We encourage you to post your scores on the board, but that simply isn’t enough. You need to keep a copy with you. You should record what you did during your whole workout: warmup, workout, cool down, scores, times and weights. You should record your impressions of your workout. If you felt good or bad or injured or energized. You should record strategies that worked and did not work. Thoughts and ideas on how to improve your performance between workouts or to improve on your performance on a specific workout. If you learned some great detail that improved your form or time, you should write that down so you do not forget.
There is no limit to what you can write about in your journal. The important thing is that you write in it consistently and refer back to it to see your progress. If you are working on a goal (and you all should have a goal) like pullups for example, then you should state your goal in your journal. Outline your plan and then record the steps you are taking to fulfill your goal. Perhaps you read a good article on improving your pullups and are trying to follow the program. You can cut it out and tape it into your journal or write down the details in your journal and then see if day by day, week by week, you are following the program. Not all programs are one-size-fits-all and so if you are not finding success you can analyze where it might be going wrong and thus make some adjustments.

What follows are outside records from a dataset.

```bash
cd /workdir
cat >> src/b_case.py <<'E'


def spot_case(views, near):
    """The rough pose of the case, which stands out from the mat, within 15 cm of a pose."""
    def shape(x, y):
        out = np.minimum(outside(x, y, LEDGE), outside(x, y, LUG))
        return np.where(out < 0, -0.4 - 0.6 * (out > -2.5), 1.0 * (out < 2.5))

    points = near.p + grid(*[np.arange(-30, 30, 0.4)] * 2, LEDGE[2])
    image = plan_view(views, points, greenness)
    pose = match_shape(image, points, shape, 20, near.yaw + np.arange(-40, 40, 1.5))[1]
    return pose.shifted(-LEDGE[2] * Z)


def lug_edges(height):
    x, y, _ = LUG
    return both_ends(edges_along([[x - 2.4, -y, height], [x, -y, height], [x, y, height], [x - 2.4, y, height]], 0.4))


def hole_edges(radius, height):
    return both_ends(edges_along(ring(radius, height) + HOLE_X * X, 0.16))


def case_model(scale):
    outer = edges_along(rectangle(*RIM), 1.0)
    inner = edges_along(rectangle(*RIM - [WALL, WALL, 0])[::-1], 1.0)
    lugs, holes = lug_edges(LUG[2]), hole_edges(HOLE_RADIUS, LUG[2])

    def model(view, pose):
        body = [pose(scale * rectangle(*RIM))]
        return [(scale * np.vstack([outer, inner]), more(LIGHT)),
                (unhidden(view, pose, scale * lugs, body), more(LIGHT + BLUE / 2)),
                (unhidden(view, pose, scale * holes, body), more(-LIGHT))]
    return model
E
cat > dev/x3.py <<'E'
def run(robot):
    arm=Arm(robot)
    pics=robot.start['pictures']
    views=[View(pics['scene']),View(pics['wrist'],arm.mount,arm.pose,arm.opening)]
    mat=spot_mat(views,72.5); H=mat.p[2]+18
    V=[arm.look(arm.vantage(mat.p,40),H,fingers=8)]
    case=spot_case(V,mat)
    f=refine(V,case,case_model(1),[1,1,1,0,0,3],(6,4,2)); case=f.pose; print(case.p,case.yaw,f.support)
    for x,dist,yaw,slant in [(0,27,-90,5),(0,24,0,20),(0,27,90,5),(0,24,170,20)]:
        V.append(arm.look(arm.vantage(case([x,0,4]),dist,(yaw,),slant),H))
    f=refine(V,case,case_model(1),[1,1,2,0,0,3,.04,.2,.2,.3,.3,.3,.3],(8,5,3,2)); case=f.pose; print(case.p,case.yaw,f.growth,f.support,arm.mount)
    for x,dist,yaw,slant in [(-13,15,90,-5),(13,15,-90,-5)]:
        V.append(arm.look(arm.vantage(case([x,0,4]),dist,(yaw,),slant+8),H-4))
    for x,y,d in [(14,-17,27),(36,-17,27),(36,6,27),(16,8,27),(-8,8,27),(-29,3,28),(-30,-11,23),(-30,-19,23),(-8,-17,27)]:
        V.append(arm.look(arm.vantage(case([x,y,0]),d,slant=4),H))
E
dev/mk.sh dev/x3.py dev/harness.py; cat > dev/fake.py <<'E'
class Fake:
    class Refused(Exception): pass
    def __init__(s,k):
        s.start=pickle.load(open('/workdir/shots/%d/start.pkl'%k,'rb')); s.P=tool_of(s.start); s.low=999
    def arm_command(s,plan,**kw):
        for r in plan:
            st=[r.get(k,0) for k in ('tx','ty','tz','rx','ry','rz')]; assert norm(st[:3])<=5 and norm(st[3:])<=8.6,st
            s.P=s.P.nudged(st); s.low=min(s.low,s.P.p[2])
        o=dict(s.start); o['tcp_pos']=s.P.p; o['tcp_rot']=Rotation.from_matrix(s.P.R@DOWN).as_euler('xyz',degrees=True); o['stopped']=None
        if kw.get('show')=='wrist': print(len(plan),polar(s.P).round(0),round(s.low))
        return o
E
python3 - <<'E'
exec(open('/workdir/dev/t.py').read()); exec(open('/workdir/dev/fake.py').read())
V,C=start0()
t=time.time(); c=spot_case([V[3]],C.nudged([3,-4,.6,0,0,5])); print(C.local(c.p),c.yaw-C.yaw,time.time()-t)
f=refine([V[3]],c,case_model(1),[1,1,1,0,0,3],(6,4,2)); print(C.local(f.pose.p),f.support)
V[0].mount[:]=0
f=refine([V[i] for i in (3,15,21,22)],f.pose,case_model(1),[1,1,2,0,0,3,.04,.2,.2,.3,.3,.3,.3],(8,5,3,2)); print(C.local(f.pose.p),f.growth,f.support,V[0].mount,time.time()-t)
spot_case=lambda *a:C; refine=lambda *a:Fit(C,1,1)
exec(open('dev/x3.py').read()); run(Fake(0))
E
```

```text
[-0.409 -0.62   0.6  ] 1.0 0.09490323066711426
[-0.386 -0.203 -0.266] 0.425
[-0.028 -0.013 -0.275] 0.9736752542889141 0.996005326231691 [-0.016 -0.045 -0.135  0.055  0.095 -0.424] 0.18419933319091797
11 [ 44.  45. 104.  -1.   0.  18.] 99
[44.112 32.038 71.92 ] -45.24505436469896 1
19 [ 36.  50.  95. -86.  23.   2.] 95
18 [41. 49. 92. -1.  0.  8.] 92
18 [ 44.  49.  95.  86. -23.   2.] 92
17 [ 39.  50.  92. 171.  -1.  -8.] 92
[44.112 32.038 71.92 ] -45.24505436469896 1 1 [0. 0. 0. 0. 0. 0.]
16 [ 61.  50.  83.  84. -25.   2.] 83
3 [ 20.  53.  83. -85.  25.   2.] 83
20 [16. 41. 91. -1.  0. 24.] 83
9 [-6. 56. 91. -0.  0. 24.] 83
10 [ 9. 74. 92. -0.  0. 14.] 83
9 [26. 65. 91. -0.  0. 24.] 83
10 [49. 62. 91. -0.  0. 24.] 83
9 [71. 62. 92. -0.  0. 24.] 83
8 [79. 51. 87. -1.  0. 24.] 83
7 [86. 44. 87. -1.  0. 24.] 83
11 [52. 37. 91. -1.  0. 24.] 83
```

Remember it is your journal and you should feel free to write in it, personalize it, make it as interesting and enjoyable and user friendly as possible. Many people tape inspiring pictures in their journals of six-pack abs that they want to have or inspiring athletes that they idolize. Here is one tip that I find works really well. Use two pages that face each other and track your workouts in columns going across so that you can fit several weeks of workouts on those two pages. Having several weeks worth of work staring you in the face makes it easy to look at your recent progress. This is especially true if you are working a progressive goal like those pullups. You can see from left to right how many pullups and other assistance exercises you did for those weeks and quickly see if you are progressing. If you are doing a max reps test every saturday, then you might have 4 weeks of tests on those pages staring at you and thus you can see if the program was working that month.
I repeat there are no limits. I haven’t even touched on food journaling. If you are zoning, it is a must that your write down everything you eat. Charting your fuel and performance will allow you to really see how everything works together. Getting really personal is also good because you can see how your emotions effect your diet and exercise. If you are a good journaler, you might notice patterns that help or hinder your performance. You might notice that every time your boss gives you a new assignment, you eat a pint of Ben & Jerry’s and you don’t workout for 3 or 4 days. You might notice that every time overhead squats are posted in the WOD, you come down with a cold. Hmmm…interesting.
Get writing, people!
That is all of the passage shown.